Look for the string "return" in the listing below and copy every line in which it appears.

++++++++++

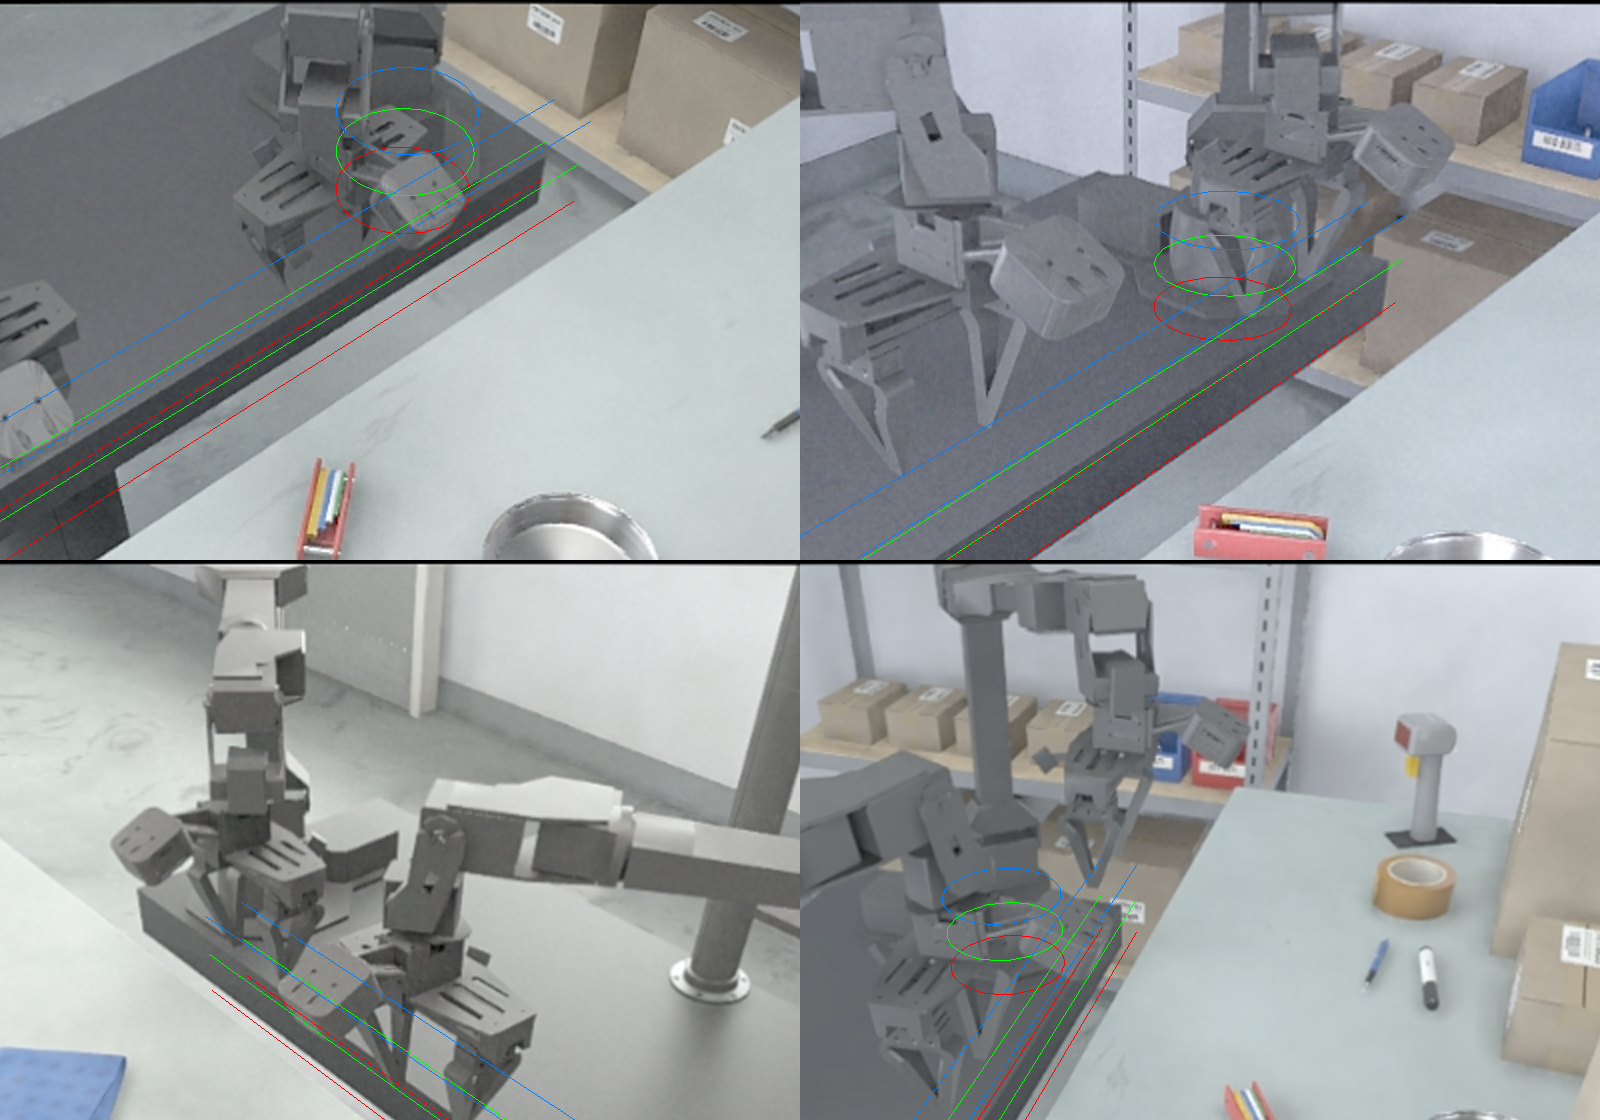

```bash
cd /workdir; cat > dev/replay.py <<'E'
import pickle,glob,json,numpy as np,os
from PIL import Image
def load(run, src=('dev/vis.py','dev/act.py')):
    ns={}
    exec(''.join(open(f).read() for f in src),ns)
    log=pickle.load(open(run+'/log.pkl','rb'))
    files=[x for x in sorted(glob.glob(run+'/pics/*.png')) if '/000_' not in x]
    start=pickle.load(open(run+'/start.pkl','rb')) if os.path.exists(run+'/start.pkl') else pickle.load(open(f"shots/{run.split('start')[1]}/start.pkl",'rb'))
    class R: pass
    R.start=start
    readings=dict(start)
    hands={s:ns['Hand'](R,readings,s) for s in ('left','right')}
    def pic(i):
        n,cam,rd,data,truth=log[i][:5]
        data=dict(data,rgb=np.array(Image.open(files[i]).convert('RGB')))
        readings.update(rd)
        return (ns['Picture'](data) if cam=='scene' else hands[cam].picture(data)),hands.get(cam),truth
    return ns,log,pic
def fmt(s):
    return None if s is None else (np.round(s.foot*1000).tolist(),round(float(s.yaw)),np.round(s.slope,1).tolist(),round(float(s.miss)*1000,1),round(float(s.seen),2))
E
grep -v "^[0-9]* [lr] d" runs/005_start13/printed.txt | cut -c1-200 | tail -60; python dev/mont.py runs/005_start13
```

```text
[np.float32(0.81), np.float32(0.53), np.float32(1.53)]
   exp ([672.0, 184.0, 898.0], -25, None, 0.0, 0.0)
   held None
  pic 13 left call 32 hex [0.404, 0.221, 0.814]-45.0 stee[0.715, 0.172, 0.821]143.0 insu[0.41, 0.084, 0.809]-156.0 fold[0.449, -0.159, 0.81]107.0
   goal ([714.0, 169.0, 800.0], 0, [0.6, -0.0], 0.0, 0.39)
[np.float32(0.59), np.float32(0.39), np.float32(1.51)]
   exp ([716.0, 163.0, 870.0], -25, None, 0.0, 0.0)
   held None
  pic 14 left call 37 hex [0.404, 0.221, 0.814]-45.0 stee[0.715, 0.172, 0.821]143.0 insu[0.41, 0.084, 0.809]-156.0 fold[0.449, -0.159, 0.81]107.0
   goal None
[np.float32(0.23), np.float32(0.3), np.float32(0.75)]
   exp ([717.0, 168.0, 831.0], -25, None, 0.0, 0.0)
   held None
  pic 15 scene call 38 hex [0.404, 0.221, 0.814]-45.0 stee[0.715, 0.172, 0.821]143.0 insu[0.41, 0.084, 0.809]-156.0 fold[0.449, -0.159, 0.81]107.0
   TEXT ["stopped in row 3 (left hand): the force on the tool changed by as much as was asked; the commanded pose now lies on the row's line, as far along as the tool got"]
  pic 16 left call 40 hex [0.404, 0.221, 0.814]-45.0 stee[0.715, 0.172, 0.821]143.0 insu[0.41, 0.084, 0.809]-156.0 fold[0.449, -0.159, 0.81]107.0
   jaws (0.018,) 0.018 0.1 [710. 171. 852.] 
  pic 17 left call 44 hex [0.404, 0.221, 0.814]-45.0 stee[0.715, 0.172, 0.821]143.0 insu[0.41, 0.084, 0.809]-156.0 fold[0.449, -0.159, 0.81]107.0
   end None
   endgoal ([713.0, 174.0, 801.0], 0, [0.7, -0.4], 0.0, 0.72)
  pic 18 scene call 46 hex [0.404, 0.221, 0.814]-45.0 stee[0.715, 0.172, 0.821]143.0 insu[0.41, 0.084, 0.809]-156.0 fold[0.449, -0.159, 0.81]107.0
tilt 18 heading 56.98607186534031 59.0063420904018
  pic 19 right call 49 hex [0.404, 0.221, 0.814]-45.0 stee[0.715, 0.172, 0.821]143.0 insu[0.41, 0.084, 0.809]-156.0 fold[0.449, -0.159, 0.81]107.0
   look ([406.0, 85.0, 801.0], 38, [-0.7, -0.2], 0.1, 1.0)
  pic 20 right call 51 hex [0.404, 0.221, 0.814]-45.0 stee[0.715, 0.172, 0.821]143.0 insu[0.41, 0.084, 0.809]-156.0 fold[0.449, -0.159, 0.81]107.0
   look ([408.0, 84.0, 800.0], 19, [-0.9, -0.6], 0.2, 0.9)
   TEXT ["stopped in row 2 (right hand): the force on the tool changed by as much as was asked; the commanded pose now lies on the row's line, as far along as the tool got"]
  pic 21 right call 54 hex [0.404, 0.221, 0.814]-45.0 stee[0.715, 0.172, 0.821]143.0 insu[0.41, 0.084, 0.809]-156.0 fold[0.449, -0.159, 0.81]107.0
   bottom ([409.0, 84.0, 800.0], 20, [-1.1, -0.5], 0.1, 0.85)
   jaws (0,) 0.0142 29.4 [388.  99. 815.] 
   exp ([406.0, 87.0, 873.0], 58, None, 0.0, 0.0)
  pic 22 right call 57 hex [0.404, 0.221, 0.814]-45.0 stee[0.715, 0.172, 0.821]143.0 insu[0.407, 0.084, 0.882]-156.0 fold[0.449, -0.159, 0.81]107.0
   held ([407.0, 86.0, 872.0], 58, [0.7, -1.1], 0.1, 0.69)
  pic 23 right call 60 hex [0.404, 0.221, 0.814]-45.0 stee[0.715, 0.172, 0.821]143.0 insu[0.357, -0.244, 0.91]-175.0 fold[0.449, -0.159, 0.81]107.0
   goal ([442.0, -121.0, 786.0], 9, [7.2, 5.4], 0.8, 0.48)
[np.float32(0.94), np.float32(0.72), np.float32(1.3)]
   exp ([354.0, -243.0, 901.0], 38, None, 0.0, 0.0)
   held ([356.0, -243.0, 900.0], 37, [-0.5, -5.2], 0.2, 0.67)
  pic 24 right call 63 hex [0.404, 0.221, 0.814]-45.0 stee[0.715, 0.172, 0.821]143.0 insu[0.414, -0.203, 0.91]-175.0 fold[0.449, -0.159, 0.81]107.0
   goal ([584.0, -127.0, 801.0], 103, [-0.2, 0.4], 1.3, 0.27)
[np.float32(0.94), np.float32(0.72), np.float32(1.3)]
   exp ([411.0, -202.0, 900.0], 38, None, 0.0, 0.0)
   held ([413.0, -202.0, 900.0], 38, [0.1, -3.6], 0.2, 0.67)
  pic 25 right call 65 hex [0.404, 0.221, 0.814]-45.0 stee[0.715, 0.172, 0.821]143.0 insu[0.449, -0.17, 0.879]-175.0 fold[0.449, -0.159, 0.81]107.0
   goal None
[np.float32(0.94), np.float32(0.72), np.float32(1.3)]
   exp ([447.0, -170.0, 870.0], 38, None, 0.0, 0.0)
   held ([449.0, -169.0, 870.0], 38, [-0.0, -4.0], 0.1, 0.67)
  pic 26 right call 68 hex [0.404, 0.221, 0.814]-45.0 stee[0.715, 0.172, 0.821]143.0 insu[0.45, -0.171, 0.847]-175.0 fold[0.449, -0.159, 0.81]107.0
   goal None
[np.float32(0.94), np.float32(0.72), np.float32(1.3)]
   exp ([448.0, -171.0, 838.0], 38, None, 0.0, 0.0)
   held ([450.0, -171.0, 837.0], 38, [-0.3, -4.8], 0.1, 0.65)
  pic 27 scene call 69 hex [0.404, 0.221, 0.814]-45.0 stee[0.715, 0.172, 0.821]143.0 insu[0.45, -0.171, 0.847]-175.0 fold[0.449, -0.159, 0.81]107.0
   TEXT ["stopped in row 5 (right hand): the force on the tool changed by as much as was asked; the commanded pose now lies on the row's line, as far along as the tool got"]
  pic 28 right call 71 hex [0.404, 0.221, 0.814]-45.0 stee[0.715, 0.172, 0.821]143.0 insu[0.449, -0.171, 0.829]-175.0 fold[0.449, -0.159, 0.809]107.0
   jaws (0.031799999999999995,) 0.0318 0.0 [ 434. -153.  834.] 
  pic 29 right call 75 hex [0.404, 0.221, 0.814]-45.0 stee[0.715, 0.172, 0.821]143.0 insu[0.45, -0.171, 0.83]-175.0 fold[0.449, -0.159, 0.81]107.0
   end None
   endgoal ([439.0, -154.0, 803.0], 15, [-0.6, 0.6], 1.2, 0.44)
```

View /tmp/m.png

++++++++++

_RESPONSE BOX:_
        return (ns['Picture'](data) if cam=='scene' else hands[cam].picture(data)),hands.get(cam),truth
    return ns,log,pic
    return None if s is None else (np.round(s.foot*1000).tolist(),round(float(s.yaw)),np.round(s.slope,1).tolist(),round(float(s.miss)*1000,1),round(float(s.seen),2))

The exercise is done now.